Bob Hoban, managing partner and co-founder of Hoban Law Group, says they have already been working internationally for years. “HLG steps in to global markets quickly as our direct work with government officials on policy and regulation has kept us in this important global curve,” says Hoban. “We have accepted the challenge of being global cannabis industry leaders & experts and will work with strategic industry-leading partners, such as New Frontier Data, to move the industry forward across six countries.”

The press release says the law firm has been advising governments around the world on cannabis policy for several years, as well as working on a handful of international business transactions in the past.
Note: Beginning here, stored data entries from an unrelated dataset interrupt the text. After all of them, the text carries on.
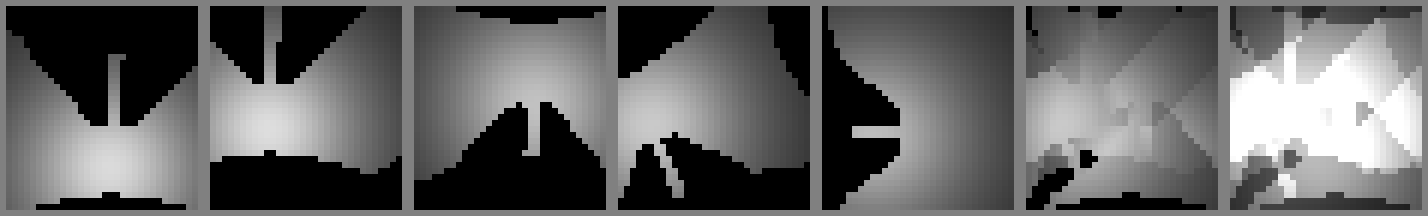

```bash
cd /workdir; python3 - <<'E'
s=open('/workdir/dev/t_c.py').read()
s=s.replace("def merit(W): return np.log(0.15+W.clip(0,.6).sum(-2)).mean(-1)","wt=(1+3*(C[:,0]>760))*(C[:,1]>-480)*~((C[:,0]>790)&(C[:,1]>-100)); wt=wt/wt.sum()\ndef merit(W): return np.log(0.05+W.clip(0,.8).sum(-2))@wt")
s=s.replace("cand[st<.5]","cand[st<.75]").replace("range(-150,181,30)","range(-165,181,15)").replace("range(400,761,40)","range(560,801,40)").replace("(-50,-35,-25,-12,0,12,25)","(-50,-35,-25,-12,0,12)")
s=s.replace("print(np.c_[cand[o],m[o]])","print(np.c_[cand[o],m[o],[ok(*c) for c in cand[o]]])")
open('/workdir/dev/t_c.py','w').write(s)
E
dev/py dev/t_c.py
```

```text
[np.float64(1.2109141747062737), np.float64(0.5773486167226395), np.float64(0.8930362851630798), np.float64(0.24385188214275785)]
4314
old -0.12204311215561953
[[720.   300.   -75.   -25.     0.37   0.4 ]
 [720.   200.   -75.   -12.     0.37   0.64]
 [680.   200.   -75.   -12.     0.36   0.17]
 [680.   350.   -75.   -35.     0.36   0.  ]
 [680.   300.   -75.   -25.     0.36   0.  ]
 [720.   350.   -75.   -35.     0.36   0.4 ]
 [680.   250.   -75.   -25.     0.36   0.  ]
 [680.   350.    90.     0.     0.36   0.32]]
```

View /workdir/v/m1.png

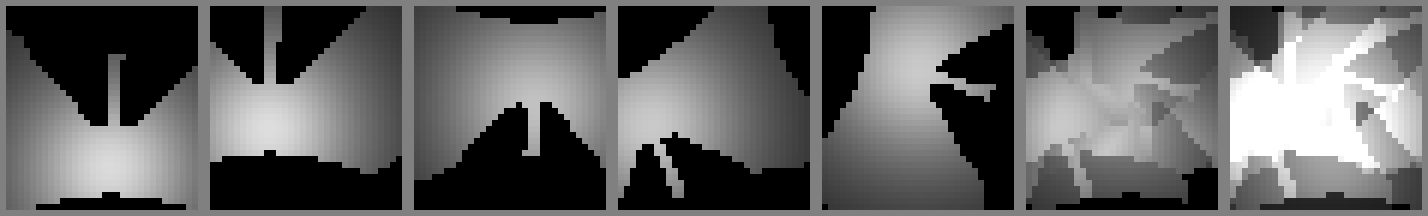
These new offices will work mainly with structured finance, mergers and acquisitions, worldwide trade, regulatory law and equity placement in the cannabis (including industrial hemp) industry. “Combining the firm’s corporate practice, with our intellectual property and tax practice groups will position our firm’s client’s to succeed at the highest levels in this international marketplace,” says Hoban.

The press release also announced they have added Andrew Telsey, an experienced securities attorney, to their firm. He has helped take more cannabis businesses public in the U.S. than any other attorney.

Hoban Law Group, founded in 2009, is the nation’s largest cannabis business law firm. They have attorneys in every state that has legalized cannabis in the United States.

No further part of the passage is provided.